Семьдесят третий год принес Бруно большое горе: умер его дядя Джакомо Саволино. Неукротимый старик, не веривший в загробную жизнь и католические догматы, отказался исповедаться перед смертью, и церковники запретили хоронить его на христианском кладбище. Могилу ему выкопали у подножия Везувия рядом с могилой Ревекки. Васта сказала племяннику, что перед смертью Джакомо выразил желание покоиться рядом со своей любимицей. Это желание исполнилось.
Синьора Васта продала дом и все имущество, чтобы внести вклад в монастырь Санта-Кьяра. Она решила доживать там старческие годы под черной мантией монахини.
Когда Джордано в последний раз посетил скромный домик, где провел столько счастливых дней, тетка вышла к нему с большим свертком, раскрыла его.
– Моя кольчуга! – воскликнул изумленный Бруно.
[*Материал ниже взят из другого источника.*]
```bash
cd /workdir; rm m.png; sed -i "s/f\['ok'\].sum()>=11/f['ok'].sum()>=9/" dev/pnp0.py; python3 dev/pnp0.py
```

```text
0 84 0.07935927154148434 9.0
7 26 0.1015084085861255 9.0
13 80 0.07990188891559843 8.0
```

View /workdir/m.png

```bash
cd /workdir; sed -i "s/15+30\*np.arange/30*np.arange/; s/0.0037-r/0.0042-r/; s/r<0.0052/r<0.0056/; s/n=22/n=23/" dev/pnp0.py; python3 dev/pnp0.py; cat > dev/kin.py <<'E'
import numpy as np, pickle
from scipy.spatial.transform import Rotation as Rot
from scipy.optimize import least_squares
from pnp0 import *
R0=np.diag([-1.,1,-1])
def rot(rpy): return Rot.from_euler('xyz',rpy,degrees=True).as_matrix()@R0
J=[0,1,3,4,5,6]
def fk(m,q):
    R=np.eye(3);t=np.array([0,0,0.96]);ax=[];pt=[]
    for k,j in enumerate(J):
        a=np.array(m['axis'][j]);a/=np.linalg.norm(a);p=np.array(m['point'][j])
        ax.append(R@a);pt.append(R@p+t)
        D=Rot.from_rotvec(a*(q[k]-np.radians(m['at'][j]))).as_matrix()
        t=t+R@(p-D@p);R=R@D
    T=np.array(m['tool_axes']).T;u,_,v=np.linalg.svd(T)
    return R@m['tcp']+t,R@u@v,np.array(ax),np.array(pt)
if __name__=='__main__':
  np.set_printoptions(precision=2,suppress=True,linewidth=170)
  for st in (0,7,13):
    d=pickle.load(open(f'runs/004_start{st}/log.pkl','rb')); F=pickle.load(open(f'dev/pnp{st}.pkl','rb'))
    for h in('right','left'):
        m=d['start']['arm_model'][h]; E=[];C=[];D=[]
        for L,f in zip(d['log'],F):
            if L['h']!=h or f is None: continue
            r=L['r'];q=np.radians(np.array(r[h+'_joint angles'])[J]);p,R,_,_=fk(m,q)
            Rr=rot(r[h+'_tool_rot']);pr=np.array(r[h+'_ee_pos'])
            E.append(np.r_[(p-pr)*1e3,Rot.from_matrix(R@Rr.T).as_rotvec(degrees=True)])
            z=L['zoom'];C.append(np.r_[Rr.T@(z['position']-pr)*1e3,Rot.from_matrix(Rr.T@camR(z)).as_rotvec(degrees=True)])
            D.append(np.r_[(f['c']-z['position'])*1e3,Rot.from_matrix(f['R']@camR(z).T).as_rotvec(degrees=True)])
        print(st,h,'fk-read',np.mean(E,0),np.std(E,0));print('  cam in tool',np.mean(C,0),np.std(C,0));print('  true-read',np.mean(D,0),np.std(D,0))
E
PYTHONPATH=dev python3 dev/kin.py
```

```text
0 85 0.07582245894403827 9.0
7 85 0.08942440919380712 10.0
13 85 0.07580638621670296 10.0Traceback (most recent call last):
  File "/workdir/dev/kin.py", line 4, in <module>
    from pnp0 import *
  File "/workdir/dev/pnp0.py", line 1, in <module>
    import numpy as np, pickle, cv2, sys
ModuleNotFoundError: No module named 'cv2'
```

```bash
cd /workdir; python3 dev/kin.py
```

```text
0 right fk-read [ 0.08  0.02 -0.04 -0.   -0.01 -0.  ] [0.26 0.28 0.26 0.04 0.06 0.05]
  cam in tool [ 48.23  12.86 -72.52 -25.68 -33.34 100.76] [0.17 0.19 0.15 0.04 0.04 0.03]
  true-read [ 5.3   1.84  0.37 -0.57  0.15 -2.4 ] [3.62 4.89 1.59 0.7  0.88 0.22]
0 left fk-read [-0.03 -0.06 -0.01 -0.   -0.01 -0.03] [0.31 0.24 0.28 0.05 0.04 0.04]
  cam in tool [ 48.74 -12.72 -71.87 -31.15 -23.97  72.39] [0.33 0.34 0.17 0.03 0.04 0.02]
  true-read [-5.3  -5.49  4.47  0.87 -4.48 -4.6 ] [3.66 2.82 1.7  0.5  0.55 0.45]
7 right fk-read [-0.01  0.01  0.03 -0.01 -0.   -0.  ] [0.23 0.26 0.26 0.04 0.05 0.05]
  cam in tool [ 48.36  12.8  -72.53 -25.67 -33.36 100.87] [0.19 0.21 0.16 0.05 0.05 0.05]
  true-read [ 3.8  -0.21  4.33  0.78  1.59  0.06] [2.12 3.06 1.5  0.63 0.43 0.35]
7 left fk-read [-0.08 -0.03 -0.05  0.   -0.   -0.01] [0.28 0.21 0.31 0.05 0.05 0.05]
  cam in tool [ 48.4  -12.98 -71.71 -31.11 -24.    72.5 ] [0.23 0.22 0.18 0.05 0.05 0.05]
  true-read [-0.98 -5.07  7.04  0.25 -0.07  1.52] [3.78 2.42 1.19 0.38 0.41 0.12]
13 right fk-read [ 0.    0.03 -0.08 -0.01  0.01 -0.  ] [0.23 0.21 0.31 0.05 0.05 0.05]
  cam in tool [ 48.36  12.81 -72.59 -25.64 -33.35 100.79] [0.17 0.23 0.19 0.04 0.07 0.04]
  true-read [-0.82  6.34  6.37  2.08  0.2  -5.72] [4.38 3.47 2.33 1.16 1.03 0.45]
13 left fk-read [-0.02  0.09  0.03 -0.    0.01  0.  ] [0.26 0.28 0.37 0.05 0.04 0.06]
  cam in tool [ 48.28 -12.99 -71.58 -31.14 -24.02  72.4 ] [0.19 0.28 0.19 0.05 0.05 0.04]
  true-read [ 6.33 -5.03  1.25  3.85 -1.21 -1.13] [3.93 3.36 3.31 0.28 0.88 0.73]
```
– Я берегла ее все эти годы. Недавно отдавала мастеру – расширить по твоей фигуре. Ты ведь теперь мужчина, – улыбнулась старушка сквозь слезы.
– Милая тетя! Зачем мне кольчуга, я не солдат.
– Неизвестно, что с тобой случится в жизни, – строго сказала тетка.
Чтобы пронести кольчугу в монастырь, Джордано надел ее под одежду, как в былые дни, когда в пансионе Саволино жила прекрасная Ревекка. Заодно он взял и кинжал, память о дяде. Теперь у Бруно была просторная келья, и он мог спрятать там кольчугу и оружие.
Васта обняла и расцеловала племянника, которому отдала так много душевных сил за протекшие годы, и они расстались навсегда.
Рвались последние нити, связывавшие Джордано Бруно с оставленным миром. Умерла мать, отправился странствовать отец. А теперь и беседы с дядей Джакомо ушли в прошлое. Бруно излагал ему свои взгляды на Вселенную, которые зрели в нем после знакомства с книгой Коперника. И дядя, простой земледелец в молодости, а потом скрывавшийся бунтовщик, неудачливый купец, содержатель ученического пансиона, человек, много повидавший в жизни, сталкивавшийся с гуманистами, прочитавший немало мудрых книг, был для Бруно таким же умным собеседником, как дон Аннибале. Сер Джакомо понимал молодого ученого, горячо сочувствовал его идеям… Теперь и это ушло в прошлое, и у Джордано остались лишь два друга: Алессо Ронка и дон Аннибале.
Глава четырнадцатая
Тучи сгущаются
Бруно принужден был прекратить астрономические наблюдения с галереи собора Сан-Доминико. Это случилось через год после того, как он получил сан священника.
Молодого патера вызвал аббат Паскуа. Пригласив его сесть, аббат заговорил:
– Восемь лет назад ты вошел в наш монастырь скромным новицием, брат Джордано. Большой путь проделал ты за эти годы, путь, доступный не всякому, и я тобою доволен. Но есть одно, о чем я должен отечески с тобой говорить.
– Я слушаю мессера.
– Известно ли тебе, что братия пренебрежительно называет тебя звездочетом?
– Я это знаю, мессер, но не обращаю внимания на насмешки невежественных людей.
– Ты высокого мнения о себе!
– Сам мессер не раз мне его внушал.
Настоятель побагровел. Трудно спорить с Джордано, он всегда находит аргументы, сбивающие противника с толку.
Мессер Паскуа продолжал:
– Я считаю, что духовному лицу не подобает карабкаться на колокольню и исчислять по ночам движение планет.
– Почтительнейше прошу прощения у мессера и осмеливаюсь утверждать, что духовный сан не помеха занятиям астрономией. Доказательством тому жизнь вармийского каноника,[169]
достопочтенного Николая Коперника, который свершил для развития этой благородной науки больше, чем светские ученые за тысячу лет.– Коперник? – сердито переспросил настоятель. – Я слышал о Копернике: это он виноват в том, что брат Джордано Бруно вместо писания богословских трактатов взбирается по ночам на соборную галерею. Но я принял свои меры в отношении Коперника.